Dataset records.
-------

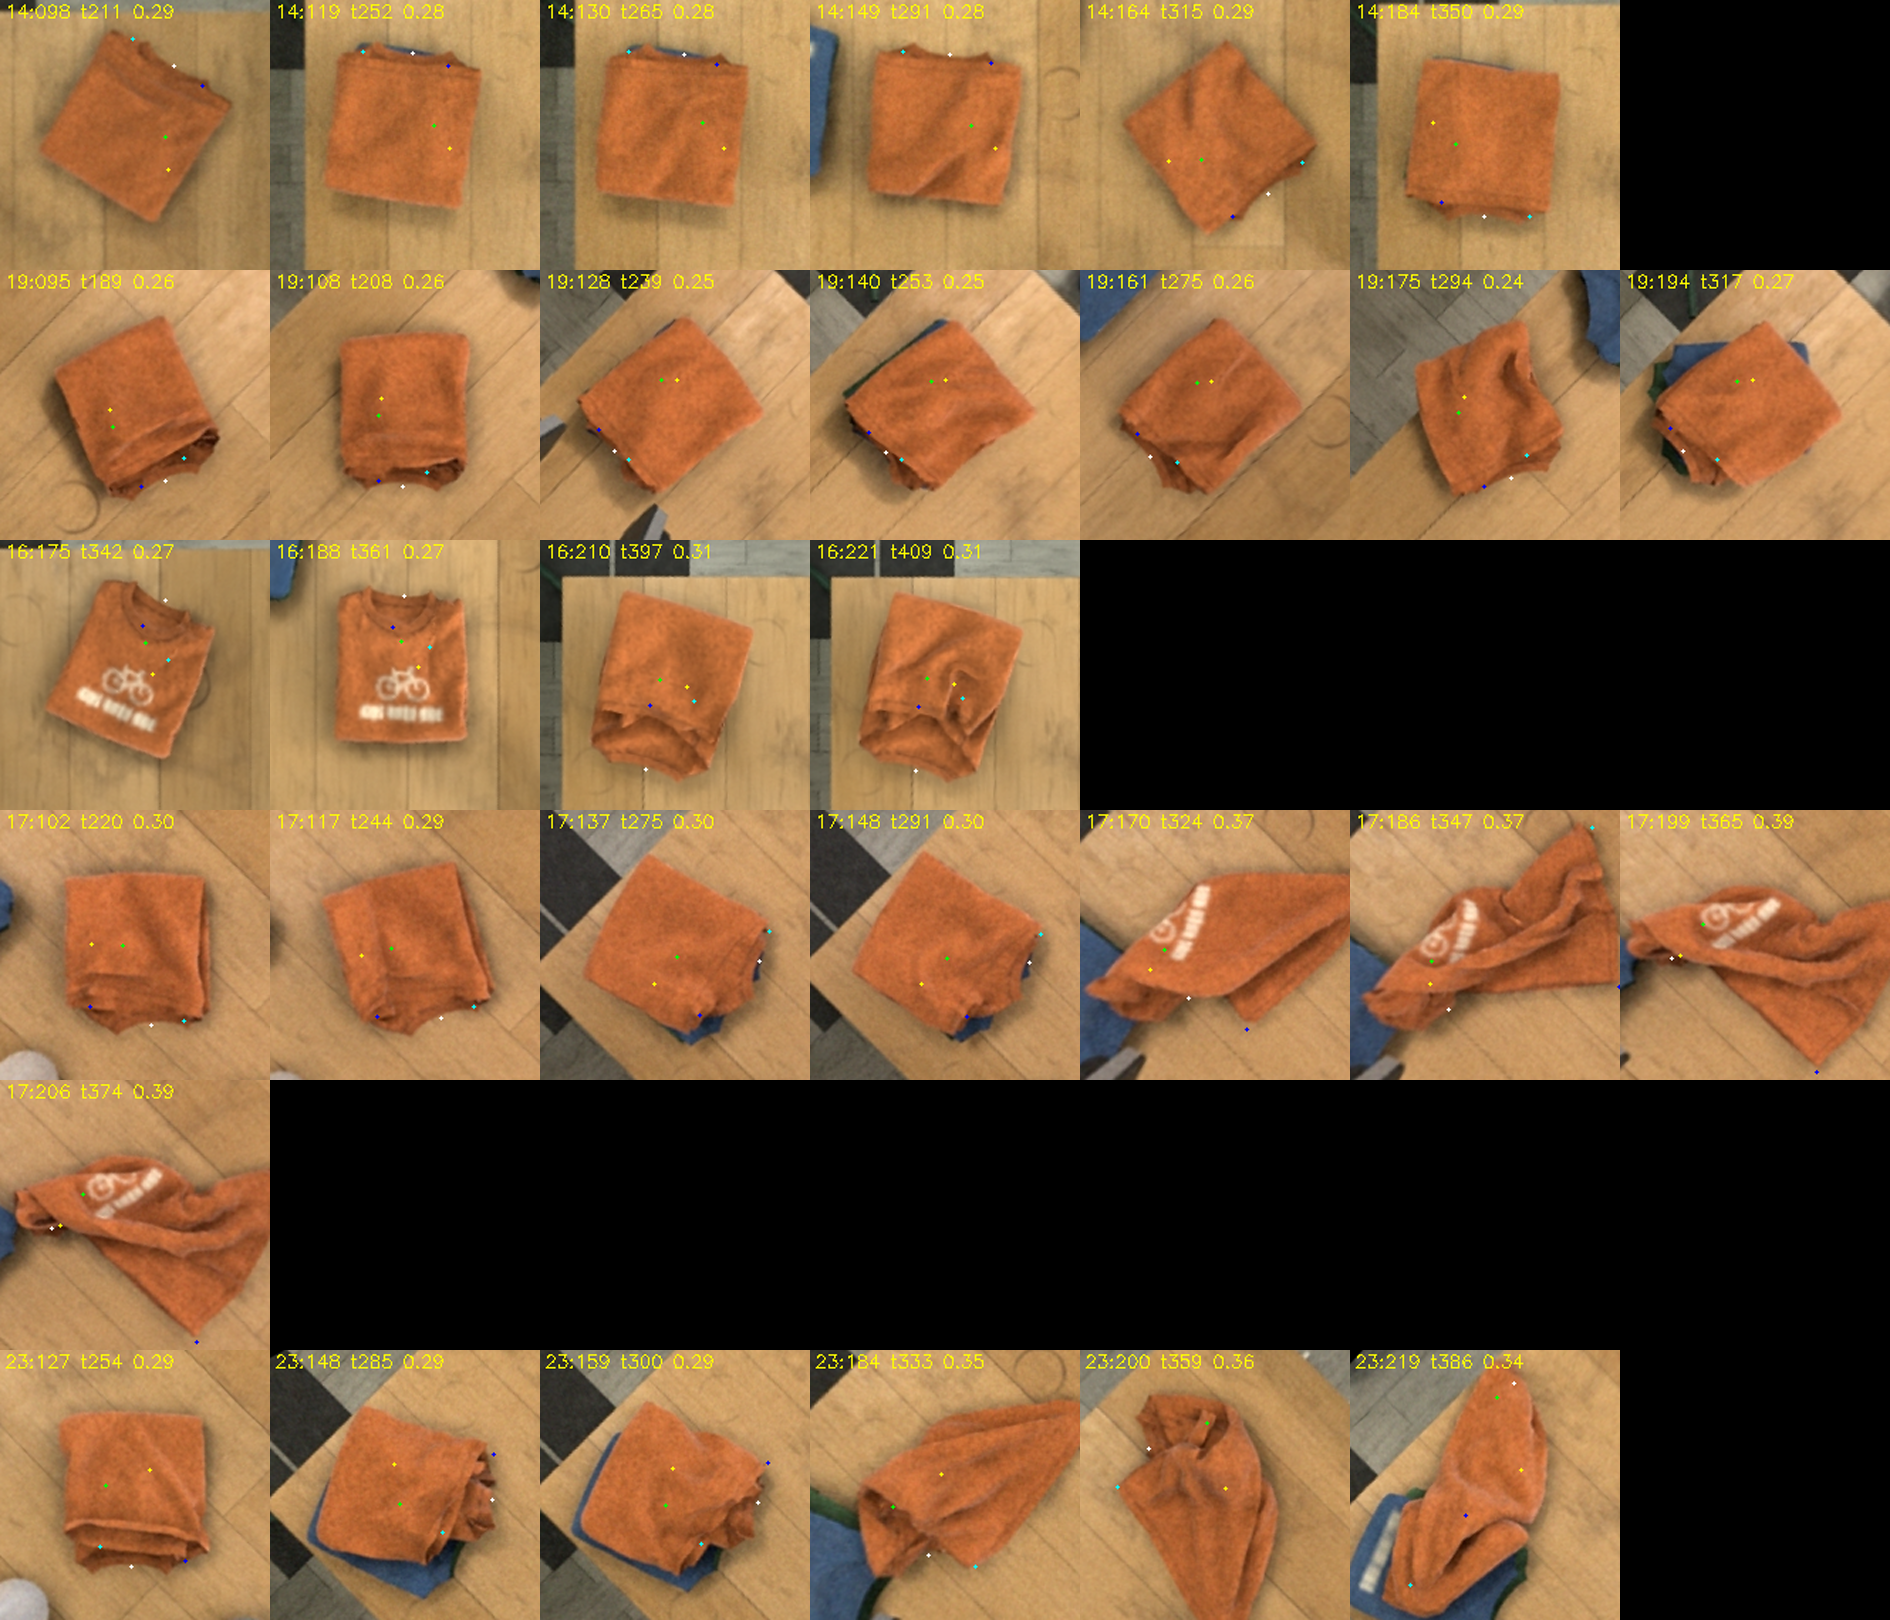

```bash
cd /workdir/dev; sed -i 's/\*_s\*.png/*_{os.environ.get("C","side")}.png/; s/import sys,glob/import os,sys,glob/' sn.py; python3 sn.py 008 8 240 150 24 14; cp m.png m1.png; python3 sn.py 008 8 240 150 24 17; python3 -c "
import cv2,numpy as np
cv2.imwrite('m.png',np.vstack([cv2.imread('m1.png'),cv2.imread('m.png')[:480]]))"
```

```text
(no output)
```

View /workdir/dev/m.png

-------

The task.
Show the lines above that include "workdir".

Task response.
cd /workdir/dev; sed -i 's/\*_s\*.png/*_{os.environ.get("C","side")}.png/; s/import sys,glob/import os,sys,glob/' sn.py; python3 sn.py 008 8 240 150 24 14; cp m.png m1.png; python3 sn.py 008 8 240 150 24 17; python3 -c "
View /workdir/dev/m.png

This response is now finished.